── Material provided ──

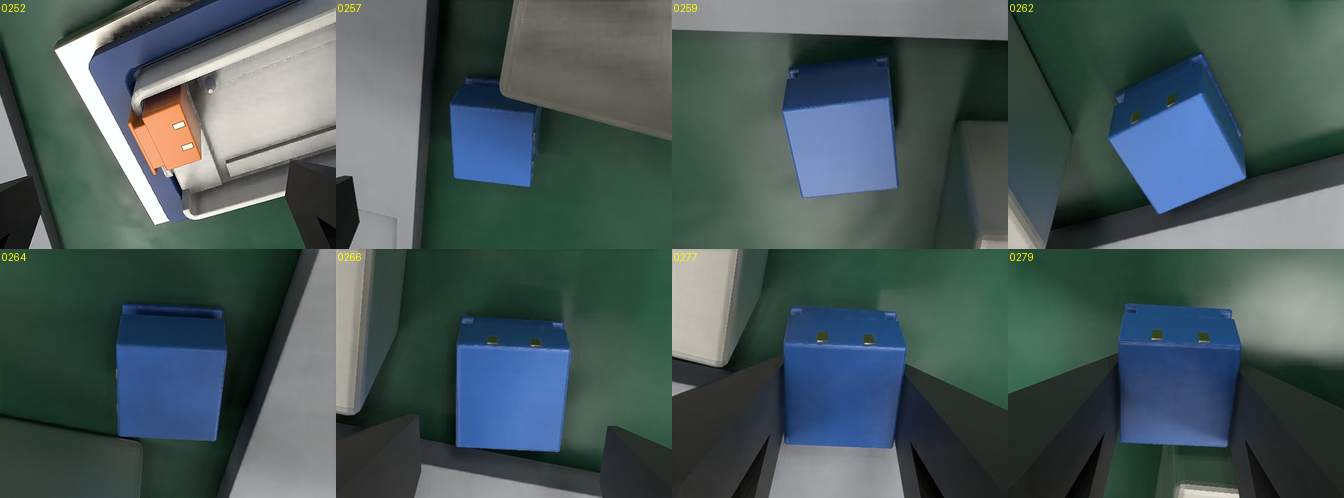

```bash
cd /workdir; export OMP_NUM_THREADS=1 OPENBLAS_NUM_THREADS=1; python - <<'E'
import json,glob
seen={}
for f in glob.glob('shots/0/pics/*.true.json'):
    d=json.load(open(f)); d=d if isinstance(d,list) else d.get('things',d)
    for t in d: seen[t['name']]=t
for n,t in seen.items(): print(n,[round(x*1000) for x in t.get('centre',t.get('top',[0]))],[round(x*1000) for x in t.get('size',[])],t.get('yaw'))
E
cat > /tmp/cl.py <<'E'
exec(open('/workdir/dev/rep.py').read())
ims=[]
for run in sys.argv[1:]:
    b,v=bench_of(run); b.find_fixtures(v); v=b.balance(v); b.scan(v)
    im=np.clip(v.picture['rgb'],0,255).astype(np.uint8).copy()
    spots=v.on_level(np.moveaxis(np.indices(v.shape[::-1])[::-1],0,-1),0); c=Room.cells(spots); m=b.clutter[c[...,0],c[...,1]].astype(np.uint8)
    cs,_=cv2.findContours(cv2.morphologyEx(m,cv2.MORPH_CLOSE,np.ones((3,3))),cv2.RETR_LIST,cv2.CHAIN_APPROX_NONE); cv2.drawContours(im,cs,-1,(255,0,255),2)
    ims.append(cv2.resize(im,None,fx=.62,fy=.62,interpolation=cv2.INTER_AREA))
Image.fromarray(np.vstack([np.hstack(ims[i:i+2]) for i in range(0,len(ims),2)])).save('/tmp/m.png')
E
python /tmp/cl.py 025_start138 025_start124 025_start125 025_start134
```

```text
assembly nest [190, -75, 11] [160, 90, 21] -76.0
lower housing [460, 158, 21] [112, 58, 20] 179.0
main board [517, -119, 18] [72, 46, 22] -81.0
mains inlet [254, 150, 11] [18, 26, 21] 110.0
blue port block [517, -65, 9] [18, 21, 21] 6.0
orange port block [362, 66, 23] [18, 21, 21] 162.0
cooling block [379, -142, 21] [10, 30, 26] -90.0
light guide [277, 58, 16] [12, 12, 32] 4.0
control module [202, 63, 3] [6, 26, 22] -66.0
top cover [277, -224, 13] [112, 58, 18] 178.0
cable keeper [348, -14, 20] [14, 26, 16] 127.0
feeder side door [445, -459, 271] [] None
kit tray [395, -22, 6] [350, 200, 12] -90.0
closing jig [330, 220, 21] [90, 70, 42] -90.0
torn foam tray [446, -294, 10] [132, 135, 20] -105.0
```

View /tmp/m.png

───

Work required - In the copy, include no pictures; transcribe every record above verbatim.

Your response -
```bash
cd /workdir; export OMP_NUM_THREADS=1 OPENBLAS_NUM_THREADS=1; python - <<'E'
import json,glob
seen={}
for f in glob.glob('shots/0/pics/*.true.json'):
    d=json.load(open(f)); d=d if isinstance(d,list) else d.get('things',d)
    for t in d: seen[t['name']]=t
for n,t in seen.items(): print(n,[round(x*1000) for x in t.get('centre',t.get('top',[0]))],[round(x*1000) for x in t.get('size',[])],t.get('yaw'))
E
cat > /tmp/cl.py <<'E'
exec(open('/workdir/dev/rep.py').read())
ims=[]
for run in sys.argv[1:]:
    b,v=bench_of(run); b.find_fixtures(v); v=b.balance(v); b.scan(v)
    im=np.clip(v.picture['rgb'],0,255).astype(np.uint8).copy()
    spots=v.on_level(np.moveaxis(np.indices(v.shape[::-1])[::-1],0,-1),0); c=Room.cells(spots); m=b.clutter[c[...,0],c[...,1]].astype(np.uint8)
    cs,_=cv2.findContours(cv2.morphologyEx(m,cv2.MORPH_CLOSE,np.ones((3,3))),cv2.RETR_LIST,cv2.CHAIN_APPROX_NONE); cv2.drawContours(im,cs,-1,(255,0,255),2)
    ims.append(cv2.resize(im,None,fx=.62,fy=.62,interpolation=cv2.INTER_AREA))
Image.fromarray(np.vstack([np.hstack(ims[i:i+2]) for i in range(0,len(ims),2)])).save('/tmp/m.png')
E
python /tmp/cl.py 025_start138 025_start124 025_start125 025_start134
```

```text
assembly nest [190, -75, 11] [160, 90, 21] -76.0
lower housing [460, 158, 21] [112, 58, 20] 179.0
main board [517, -119, 18] [72, 46, 22] -81.0
mains inlet [254, 150, 11] [18, 26, 21] 110.0
blue port block [517, -65, 9] [18, 21, 21] 6.0
orange port block [362, 66, 23] [18, 21, 21] 162.0
cooling block [379, -142, 21] [10, 30, 26] -90.0
light guide [277, 58, 16] [12, 12, 32] 4.0
control module [202, 63, 3] [6, 26, 22] -66.0
top cover [277, -224, 13] [112, 58, 18] 178.0
cable keeper [348, -14, 20] [14, 26, 16] 127.0
feeder side door [445, -459, 271] [] None
kit tray [395, -22, 6] [350, 200, 12] -90.0
closing jig [330, 220, 21] [90, 70, 42] -90.0
torn foam tray [446, -294, 10] [132, 135, 20] -105.0
```

View /tmp/m.png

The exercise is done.